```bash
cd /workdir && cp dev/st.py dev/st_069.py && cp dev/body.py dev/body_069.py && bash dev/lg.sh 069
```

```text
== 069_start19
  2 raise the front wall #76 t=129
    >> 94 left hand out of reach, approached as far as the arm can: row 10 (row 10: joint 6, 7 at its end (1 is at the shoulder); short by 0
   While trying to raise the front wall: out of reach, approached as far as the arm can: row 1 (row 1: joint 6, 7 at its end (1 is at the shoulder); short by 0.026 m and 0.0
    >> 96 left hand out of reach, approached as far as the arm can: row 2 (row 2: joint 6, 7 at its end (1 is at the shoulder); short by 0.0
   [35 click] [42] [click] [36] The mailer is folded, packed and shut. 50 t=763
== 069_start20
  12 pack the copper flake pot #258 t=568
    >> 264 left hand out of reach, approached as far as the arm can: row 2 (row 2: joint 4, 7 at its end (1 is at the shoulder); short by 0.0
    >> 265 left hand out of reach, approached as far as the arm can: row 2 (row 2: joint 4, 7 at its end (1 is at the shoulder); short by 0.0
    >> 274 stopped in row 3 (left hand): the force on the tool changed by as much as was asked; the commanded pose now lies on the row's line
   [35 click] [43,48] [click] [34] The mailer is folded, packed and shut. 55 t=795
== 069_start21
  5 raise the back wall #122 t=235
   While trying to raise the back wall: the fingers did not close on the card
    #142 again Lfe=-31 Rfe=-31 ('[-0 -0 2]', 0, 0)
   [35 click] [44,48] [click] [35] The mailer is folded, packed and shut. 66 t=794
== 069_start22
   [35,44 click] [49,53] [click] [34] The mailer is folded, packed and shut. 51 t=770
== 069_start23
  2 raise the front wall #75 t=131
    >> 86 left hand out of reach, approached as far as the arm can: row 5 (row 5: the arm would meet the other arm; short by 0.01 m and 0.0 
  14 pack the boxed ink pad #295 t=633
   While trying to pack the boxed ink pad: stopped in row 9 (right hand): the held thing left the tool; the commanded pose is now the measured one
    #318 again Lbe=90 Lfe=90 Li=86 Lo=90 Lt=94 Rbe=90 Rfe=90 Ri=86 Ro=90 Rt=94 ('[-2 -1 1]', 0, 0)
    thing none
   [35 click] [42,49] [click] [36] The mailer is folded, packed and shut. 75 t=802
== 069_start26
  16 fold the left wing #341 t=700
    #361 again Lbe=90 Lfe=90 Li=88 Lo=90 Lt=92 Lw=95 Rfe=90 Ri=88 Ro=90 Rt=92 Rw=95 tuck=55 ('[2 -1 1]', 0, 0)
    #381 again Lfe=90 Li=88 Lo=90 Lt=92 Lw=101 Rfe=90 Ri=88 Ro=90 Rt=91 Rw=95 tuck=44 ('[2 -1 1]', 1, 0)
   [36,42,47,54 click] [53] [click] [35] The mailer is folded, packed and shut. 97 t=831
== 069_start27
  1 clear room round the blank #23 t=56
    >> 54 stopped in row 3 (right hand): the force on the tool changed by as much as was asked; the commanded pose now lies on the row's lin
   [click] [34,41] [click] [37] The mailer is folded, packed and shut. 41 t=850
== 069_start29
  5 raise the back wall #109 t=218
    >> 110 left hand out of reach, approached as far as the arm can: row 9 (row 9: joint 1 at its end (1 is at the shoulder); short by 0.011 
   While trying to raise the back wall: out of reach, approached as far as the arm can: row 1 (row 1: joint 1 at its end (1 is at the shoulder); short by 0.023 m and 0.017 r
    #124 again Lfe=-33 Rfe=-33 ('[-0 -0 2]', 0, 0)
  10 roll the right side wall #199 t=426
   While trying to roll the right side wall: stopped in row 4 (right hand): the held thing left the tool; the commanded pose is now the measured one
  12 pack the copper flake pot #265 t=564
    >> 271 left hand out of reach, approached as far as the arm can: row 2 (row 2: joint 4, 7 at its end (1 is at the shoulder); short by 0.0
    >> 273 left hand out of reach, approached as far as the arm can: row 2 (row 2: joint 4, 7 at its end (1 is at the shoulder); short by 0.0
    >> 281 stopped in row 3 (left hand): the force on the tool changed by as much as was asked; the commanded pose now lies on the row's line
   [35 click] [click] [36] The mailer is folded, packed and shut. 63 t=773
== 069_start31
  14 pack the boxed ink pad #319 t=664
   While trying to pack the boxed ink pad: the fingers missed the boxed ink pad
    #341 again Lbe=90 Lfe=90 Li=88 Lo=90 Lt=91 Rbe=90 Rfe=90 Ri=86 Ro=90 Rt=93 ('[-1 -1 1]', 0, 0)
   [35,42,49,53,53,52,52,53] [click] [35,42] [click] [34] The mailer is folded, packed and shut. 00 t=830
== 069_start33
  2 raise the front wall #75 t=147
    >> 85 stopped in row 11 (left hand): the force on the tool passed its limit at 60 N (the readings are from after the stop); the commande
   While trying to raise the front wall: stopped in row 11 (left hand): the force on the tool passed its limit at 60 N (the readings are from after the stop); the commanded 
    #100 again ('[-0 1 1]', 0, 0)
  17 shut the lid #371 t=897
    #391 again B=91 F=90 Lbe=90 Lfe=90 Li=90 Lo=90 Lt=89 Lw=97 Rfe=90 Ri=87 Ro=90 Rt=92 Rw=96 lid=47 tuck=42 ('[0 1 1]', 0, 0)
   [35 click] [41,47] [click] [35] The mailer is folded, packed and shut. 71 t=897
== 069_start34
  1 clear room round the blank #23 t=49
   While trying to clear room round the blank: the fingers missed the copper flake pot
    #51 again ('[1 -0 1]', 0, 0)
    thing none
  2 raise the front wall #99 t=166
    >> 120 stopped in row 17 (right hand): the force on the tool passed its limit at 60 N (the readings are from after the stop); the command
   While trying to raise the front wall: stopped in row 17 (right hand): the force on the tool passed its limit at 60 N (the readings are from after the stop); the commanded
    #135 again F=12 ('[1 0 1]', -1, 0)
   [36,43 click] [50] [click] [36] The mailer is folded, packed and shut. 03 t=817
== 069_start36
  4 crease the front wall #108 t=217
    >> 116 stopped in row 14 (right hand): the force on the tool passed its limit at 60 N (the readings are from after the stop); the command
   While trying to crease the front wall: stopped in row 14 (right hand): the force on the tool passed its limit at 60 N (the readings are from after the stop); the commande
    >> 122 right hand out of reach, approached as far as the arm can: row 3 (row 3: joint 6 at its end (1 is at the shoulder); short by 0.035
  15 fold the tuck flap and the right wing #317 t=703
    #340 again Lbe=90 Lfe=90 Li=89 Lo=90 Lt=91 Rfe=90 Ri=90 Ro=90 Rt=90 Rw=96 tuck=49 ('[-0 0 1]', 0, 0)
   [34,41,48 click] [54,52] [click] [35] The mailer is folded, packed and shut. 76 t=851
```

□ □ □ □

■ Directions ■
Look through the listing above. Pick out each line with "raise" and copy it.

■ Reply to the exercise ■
  2 raise the front wall #76 t=129
   While trying to raise the front wall: out of reach, approached as far as the arm can: row 1 (row 1: joint 6, 7 at its end (1 is at the shoulder); short by 0.026 m and 0.0
  5 raise the back wall #122 t=235
   While trying to raise the back wall: the fingers did not close on the card
  2 raise the front wall #75 t=131
  5 raise the back wall #109 t=218
   While trying to raise the back wall: out of reach, approached as far as the arm can: row 1 (row 1: joint 1 at its end (1 is at the shoulder); short by 0.023 m and 0.017 r
  2 raise the front wall #75 t=147
   While trying to raise the front wall: stopped in row 11 (left hand): the force on the tool passed its limit at 60 N (the readings are from after the stop); the commanded 
  2 raise the front wall #99 t=166
   While trying to raise the front wall: stopped in row 17 (right hand): the force on the tool passed its limit at 60 N (the readings are from after the stop); the commanded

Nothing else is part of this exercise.